Dicen que San Victorián nació en Italia por el siglo V. Su
especialidad era la de sanador, con la que obtuvo mucho éxito y fama. Y
ahi empezaron sus problemas.
Víctima de su éxito, el santo se sintió siempre acosado por sus
admiradores, que le adoraban y le exponían a caer en las garras de la
soberbia (o vanidad), uno de esos pecados capitales clásicos. Ese temor
hizo que el bueno de Victorián tuviera que huir a Francia, en tiempos en
los que viajar no debía ser precisamente un placer.
Pero en el país galo le esperaba un pecado aún peor; la lujuria.
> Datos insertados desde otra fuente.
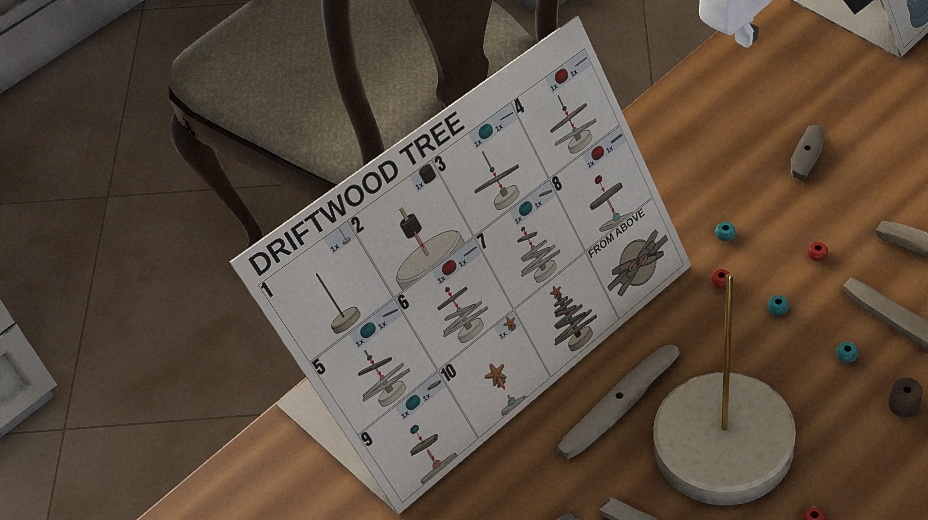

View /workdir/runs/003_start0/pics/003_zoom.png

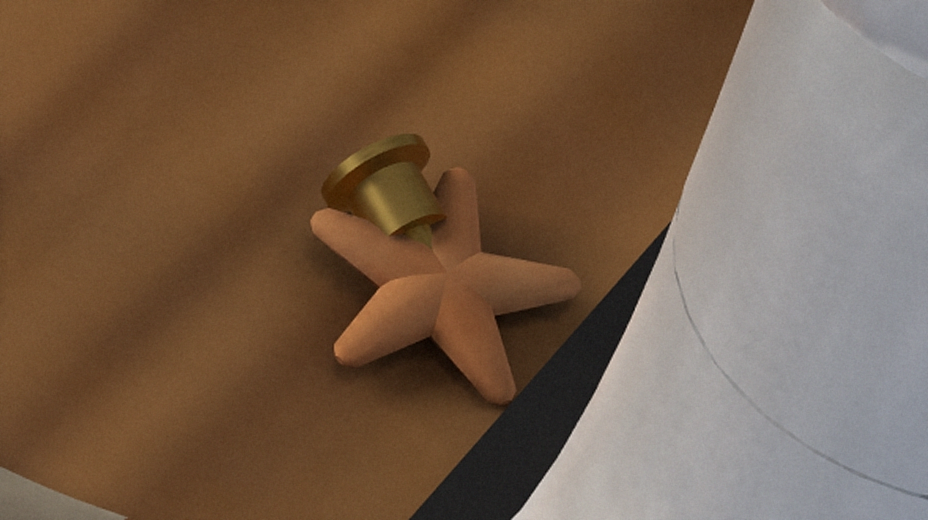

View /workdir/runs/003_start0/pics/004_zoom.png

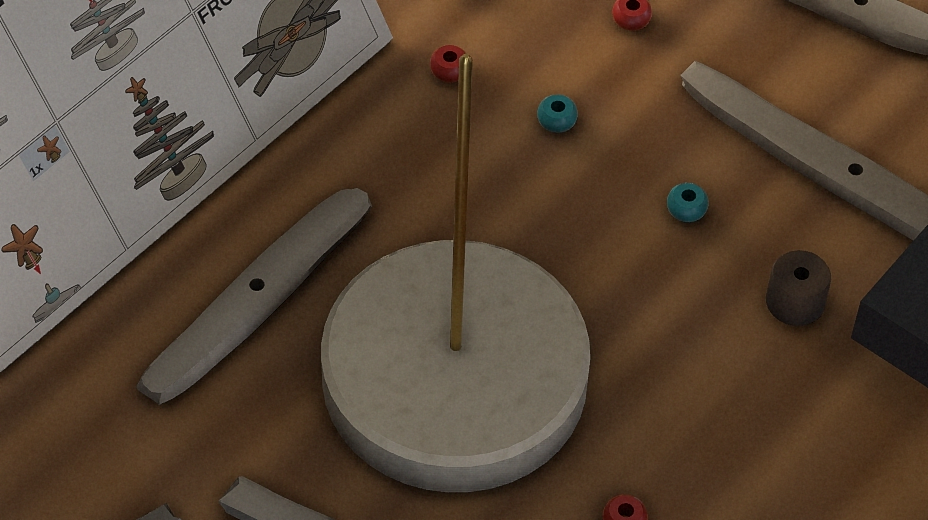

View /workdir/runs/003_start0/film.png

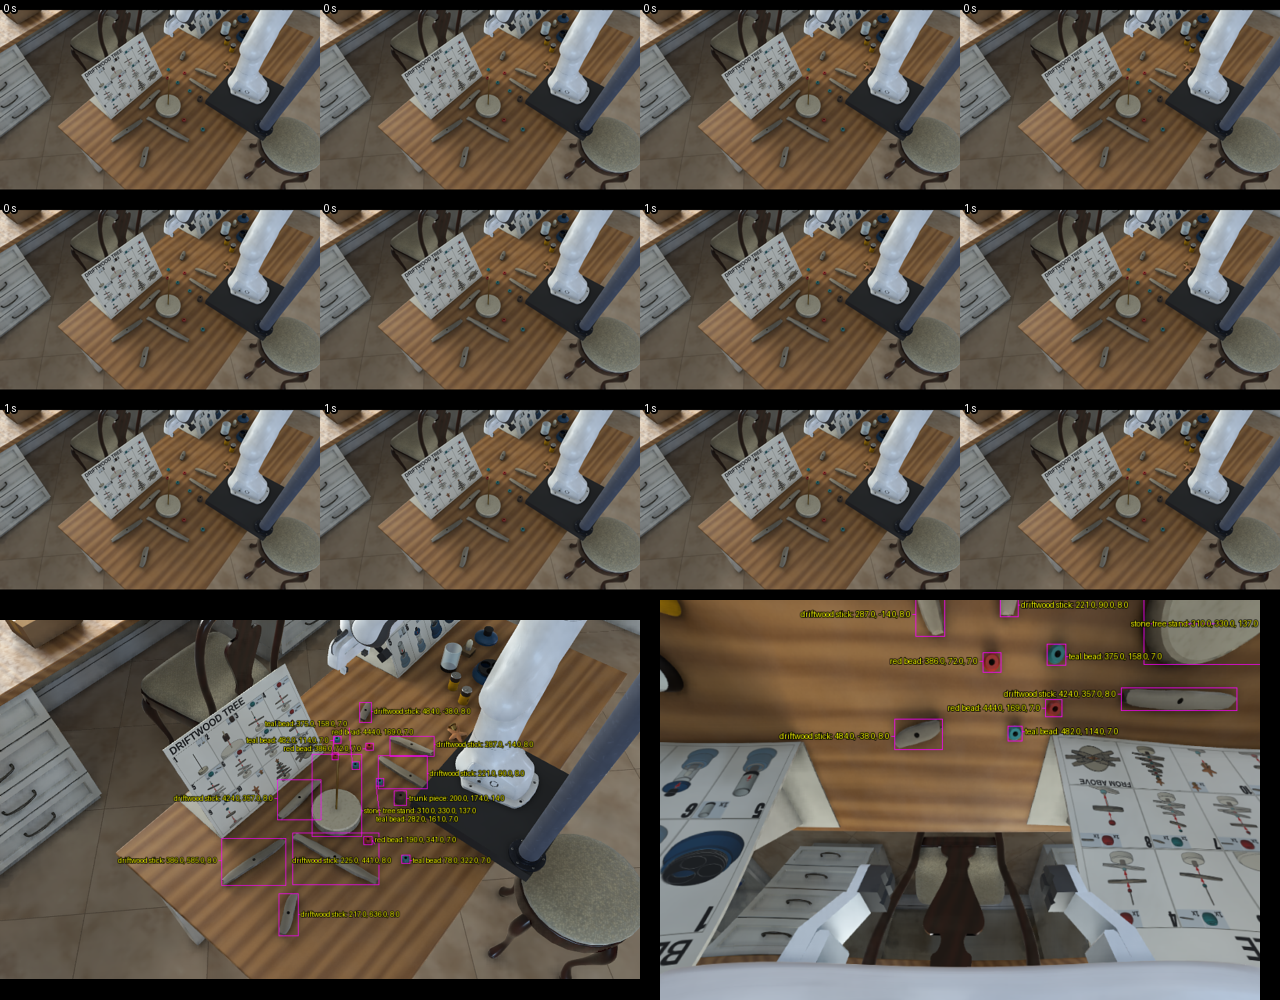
Y
es que una moza de por ahí, Maura, se enamoró perdidamente de él y tentó
al santo a hacer cosas no muy acordes con su condición. Y como la
jodienda nunca enmienda, de nuevo hizo el hatillo y huyó, esta vez
atravesando los Pirineos hasta llegar a lo que ahora es España.
Decidió aislarse en el Sobrarbe, en la entonces inaccesible cueva
de la Espelunca, a los pies de la Peña Montañesa. Aún así, su fama era
enorme y muchos fieles subían a verle y a ser sanados. Nada dice la
leyenda de en qué punto de los Pirineos se quedó la pobre Maura.
Finalmente, ya mayor y cansado y siendo consciente que al final lo
que mata es la humedad, el santo accedió a instalarse en el monasterio
que existía unos metros más abajo, convirtiéndose en su abad y
cediéndole su nombre para la posteridad.
Y entre santos y leyendas me encontré yo esa mañana de final del
invierno, realizando esta preciosa ruta por las quebradas carreteras de
la Sierra Ferrera para llegar al Monasterio de San Victorián desde
Boltaña. Territorio en el que se alternan margas y bosques de pino,
carrasca y robles en la parte más alta. Se atraviesan pequeños pueblos,
aún habitados, como Torrelisa, Molinos, Oncins o El Pueyo de Araguás,
disfrutando de la soledad casi absoluta de esta zona a esta altura del
año.
Cincuenta kilómetros de gozo e historia, con más de mil metros de desnivel acumulado.